Scientists have found a “naturally occurring oxygen minimum zone” in parts of the ocean, where the levels decrease in certain sections, said Norgard.
“You drop it past 500 or 600 metres and the oxygen drops…and then around 1,500 metres it comes back up again,” she described. “With climate change there’s potential that could expand. If that gets bigger, then animals used to having oxygen will have it taken away from them.”
Political interests
The federal government’s interest in these offshore mountain ranges have intensified in recent years, since the Trudeau government set the goal of a 10 per cent increase in Canada’s protected marine areas by 2020. In 2017 the government identified a massive offshore block west of Vancouver Island as an Area of Interest, thereby opening up the process of designating this region a Marine Protected Area. This would legally protect the 139,700-square-kilometre area from oil and gas exploration, fish bottom trawling and dumping, according to Canadian law.
More than twice the size of Vancouver Island, this Area of Interest includes the Explorer Seamount, plus another 45 known underwater mountains – comprising most of the 60 identified by the DFO in Canadian waters.
“We wanted to know what was there so we could know what kind of protections to put in place,” said Norgard.
Comprising 2.43 per cent of the ocean territory under Canada’s jurisdiction, the AOI west of Vancouver Island represents an important region on the federal political scene for multiple reasons. Besides being an area that could potentially help the federal government meet its marine protection target, the AOI would see a steady stream of increased tanker traffic if Ottawa’s investment in expanding the Trans Mountain pipeline is successful. According to a study by Kinder Morgan, Trans Mountain’s previous owner, expanding the pipeline’s capacity would increase tanker traffic from its export terminal from five vessels a month to 34.
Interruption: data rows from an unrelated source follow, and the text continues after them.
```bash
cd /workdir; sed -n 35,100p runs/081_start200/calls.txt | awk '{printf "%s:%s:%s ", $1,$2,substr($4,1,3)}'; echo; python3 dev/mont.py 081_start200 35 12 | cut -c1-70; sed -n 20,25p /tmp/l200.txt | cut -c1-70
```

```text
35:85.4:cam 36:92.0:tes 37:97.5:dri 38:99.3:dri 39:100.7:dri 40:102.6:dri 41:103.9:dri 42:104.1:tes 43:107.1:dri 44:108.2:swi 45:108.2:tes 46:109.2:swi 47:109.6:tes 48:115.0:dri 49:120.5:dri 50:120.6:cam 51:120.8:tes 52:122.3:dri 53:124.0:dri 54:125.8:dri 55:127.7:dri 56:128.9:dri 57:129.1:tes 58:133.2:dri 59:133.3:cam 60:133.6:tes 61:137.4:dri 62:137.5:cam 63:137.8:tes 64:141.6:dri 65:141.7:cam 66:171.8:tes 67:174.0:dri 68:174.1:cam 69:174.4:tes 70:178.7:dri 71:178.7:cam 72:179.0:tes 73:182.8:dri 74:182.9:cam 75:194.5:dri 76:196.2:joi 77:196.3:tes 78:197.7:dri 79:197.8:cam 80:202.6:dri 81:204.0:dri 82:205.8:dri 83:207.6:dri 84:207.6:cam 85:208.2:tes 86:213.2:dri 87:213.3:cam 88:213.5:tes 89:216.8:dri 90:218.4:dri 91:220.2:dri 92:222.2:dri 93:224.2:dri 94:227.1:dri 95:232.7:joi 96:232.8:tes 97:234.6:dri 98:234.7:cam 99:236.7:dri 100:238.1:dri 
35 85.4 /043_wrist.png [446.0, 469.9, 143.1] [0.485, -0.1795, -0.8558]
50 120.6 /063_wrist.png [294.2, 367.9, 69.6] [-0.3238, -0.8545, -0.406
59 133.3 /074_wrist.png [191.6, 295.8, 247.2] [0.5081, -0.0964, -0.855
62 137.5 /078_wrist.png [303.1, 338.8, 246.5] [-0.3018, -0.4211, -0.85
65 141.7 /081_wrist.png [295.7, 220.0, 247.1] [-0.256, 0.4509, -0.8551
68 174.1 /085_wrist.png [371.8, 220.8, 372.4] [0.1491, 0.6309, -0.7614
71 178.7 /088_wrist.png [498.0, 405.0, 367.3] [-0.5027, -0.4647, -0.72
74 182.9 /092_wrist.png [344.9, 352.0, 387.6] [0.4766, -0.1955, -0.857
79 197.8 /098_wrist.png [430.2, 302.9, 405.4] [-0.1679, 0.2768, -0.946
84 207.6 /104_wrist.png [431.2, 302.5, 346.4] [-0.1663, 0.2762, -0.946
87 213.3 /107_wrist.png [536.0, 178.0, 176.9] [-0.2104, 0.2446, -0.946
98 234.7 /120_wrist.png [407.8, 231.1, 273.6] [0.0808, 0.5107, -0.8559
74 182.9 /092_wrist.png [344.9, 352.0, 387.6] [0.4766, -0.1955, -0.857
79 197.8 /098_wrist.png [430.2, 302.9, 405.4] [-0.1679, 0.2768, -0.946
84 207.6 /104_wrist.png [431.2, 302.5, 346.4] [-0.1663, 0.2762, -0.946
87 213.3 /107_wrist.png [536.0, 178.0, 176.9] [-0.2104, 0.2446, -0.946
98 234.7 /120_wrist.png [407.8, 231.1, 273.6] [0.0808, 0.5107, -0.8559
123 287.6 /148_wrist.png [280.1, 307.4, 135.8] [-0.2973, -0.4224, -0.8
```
Norgard expects that the current expedition will benefit conservation initiatives for Explorer and other seamounts.
“The more we can learn about them, the more we can understand them and the more we can protect them,” she said. “It’s informing the decisions about where we would allow different activities within an area.”
Watts expects that this month’s journey will bring discoveries from the distant underwater mountain, as well as more questions.
“The more that we study, the more that we understand that we really don’t know anything,” he said. “We build more knowledge, we build more facts, but we also build more questions. I think that’s just expanding our consciousness and expanding our belief system.”